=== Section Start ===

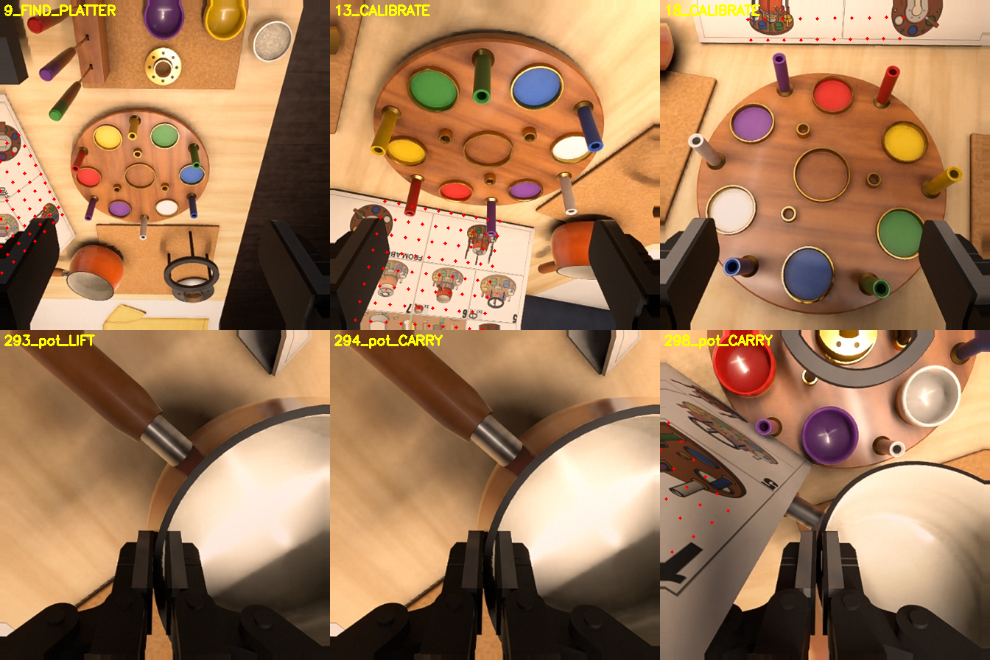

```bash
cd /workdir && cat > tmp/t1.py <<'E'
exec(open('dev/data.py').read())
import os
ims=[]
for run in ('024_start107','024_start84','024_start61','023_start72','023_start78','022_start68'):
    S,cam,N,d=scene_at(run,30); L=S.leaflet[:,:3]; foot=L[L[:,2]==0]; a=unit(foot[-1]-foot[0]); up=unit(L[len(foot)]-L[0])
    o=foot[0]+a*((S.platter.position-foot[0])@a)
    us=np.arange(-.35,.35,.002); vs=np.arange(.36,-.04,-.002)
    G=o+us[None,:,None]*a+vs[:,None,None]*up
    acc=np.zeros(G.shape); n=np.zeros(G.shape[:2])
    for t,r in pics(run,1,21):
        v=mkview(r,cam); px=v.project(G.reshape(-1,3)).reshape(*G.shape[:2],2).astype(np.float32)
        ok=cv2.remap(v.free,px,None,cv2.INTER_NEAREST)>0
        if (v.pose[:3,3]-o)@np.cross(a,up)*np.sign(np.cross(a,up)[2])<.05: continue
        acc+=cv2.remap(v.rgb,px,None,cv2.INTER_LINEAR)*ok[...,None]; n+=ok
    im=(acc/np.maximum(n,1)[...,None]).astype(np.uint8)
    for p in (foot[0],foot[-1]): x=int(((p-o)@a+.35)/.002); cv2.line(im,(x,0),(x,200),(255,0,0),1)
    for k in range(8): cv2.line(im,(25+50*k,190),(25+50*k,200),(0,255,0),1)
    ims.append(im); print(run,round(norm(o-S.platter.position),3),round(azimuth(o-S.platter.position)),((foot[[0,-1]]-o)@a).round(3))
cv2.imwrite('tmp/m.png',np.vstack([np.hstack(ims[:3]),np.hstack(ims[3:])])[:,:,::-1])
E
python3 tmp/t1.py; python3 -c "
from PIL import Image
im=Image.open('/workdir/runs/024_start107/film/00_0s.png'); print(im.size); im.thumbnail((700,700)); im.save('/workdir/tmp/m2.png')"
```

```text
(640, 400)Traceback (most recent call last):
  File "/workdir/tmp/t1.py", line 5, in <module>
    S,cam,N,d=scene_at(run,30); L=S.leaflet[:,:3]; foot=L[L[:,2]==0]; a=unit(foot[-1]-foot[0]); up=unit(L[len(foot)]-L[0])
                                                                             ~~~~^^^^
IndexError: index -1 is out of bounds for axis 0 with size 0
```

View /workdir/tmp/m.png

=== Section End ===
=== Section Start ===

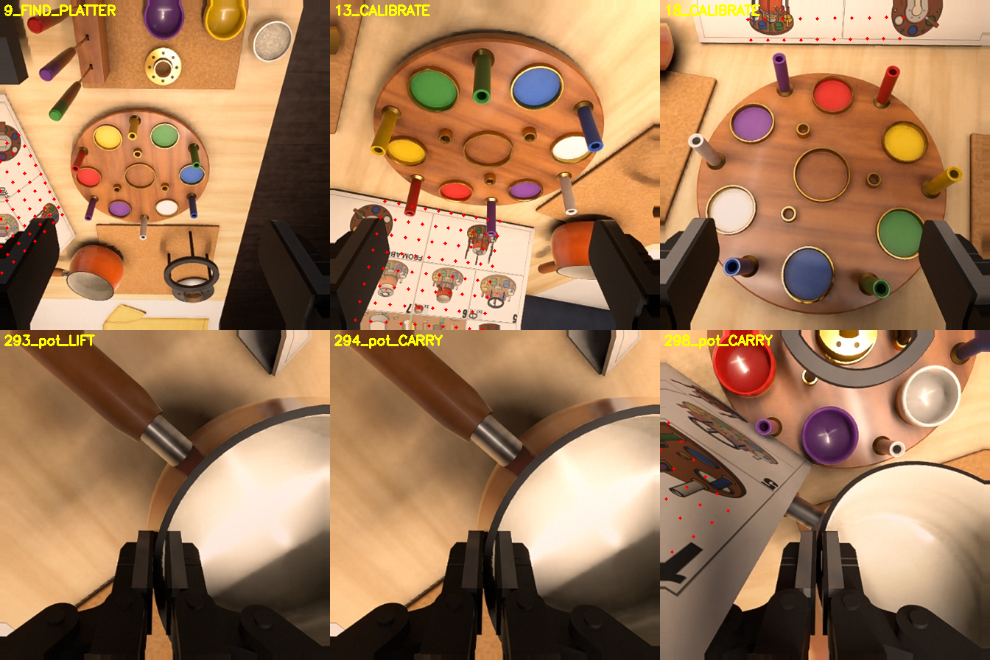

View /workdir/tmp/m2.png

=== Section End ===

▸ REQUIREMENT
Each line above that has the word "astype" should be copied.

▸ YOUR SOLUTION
        v=mkview(r,cam); px=v.project(G.reshape(-1,3)).reshape(*G.shape[:2],2).astype(np.float32)
    im=(acc/np.maximum(n,1)[...,None]).astype(np.uint8)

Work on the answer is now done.